Avidbank Holdings, Inc. New Standards Disclosure
Accounting Standards Adopted in 2025
ASU No. 2023-09, “Income Taxes (Topic 740): Improvements to Income Tax Disclosures.” ASU 2023-09 requires public business entities to disclose in their rate reconciliation table additional categories of information about federal, state and foreign income taxes and to provide more details about the reconciling items in some categories if items meet a quantitative threshold. ASU 2023-09 also requires all entities to disclose income taxes paid, net of refunds, disaggregated by federal, state and foreign taxes for annual periods and to disaggregate the information by jurisdiction based on a quantitative threshold, among other things. ASU 2023-09 is effective for Public Business Entities for the annual period beginning January 1, 2025. The Company has adopted this guidance, and the related updated disclosures can be found in Note 10 – Income Taxes.
ASU No. 2023-07, “Segment Reporting (Topic 280): Improvements to Reportable Segment Disclosures,” introduces requirements for reporting significant expenses by segment, presenting and describing other segment-related items, identifying the entity’s chief operating decision maker (including their role), and explaining how that individual uses reported profit or loss measures to evaluate segment performance. Additionally, it requires certain segment disclosures, previously only needed on an annual basis, to be presented in interim periods. Under ASU 2023-07, these changes become effective for fiscal years beginning after December 15, 2023 and interim periods within fiscal years beginning after December 15, 2024. The Company has adopted this guidance, and the related updated disclosures can be found in Note 18 – Business Segment Information.
Recently Issued Accounting Standards Not Yet Effective
In November 2024, the FASB issued ASU No. 2024-03, “Income Statement—Reporting Comprehensive Income—Expense Disaggregation Disclosures (Subtopic 220-40): Disaggregation of Income Statement Expenses.” ASU 2024-03 requires public companies to disclose, in the notes to the financial statements, specific information about certain costs and expenses at each interim and annual reporting period. This includes disclosing amounts related to employee compensation, depreciation, and intangible asset amortization. In addition, public companies will need to provide qualitative description of the amounts remaining in relevant expense captions that are not separately disaggregated quantitatively. ASU 2024-03 is effective for public business entities for annual reporting periods beginning after December 15, 2026, and interim reporting periods beginning after December 15, 2027. Implementation of ASU 2024-03 may be applied prospectively or retrospectively. ASU 2024-03 is not expected to have a significant impact on our consolidated financial statements.
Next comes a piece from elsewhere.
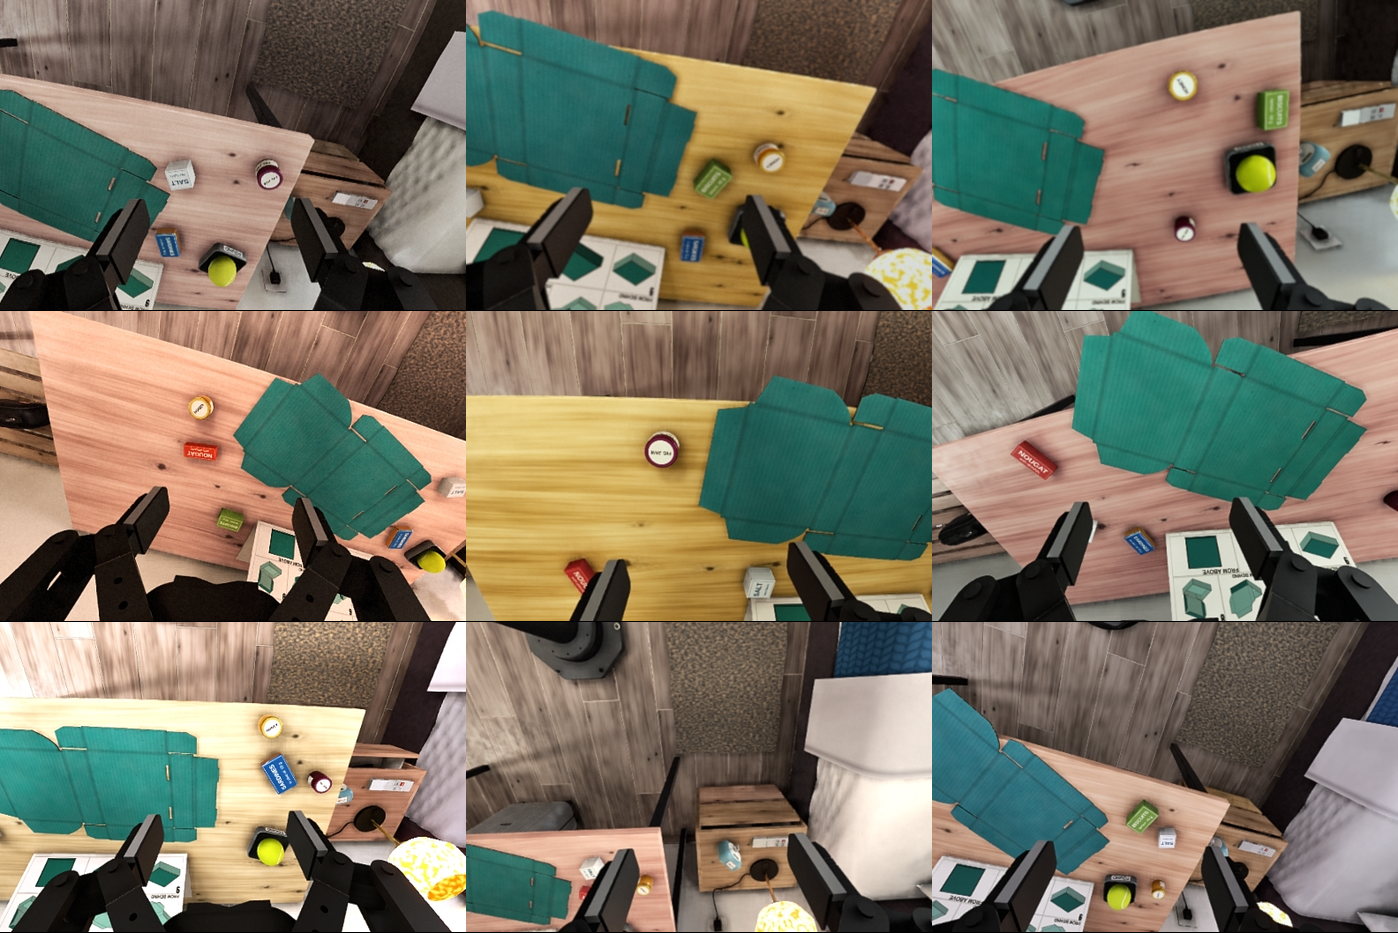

In January 2025, the FASB issued ASU 2025-01, “Income Statement – Reporting Comprehensive Income – Expense Disaggregation Disclosures (Subtopic 220-40): Clarifying the Effective Date.” ASU 2025-01 amends the effective date of ASU 2024-03 to clarify that all public business entities are required to adopt the guidance in annual reporting periods beginning after December 15, 2026, and interim periods within annual reporting periods beginning after December 15, 2027. Early adoption of ASU 2025-01 is permitted. ASU 2025-01 is not expected to have a material impact on our consolidated financial statements.
In September 2025, the FASB issued ASU 2025-06, "Intangibles – Goodwill and Other – Internal-Use Software (Subtopic 350-40): Targeted Improvements to the Accounting for Internal-Use Software." ASU 2025-06 to modernize the accounting for software costs that are accounted for under Subtopic 350-40, Intangibles—Goodwill and Other—Internal-Use Software (referred to as “internal-use software”). The amendments in ASU 2025-06 remove all references to project stages throughout Subtopic 350-40 and clarify the threshold entities apply to begin capitalizing costs. ASU 2025-06 is effective for public business entities for annual reporting periods beginning after December 15, 2027, and interim reporting periods within those annual reporting periods. Early adoption of ASU 2025-06 is permitted. ASU 2025-06 is not expected to have a material impact on our consolidated financial statements.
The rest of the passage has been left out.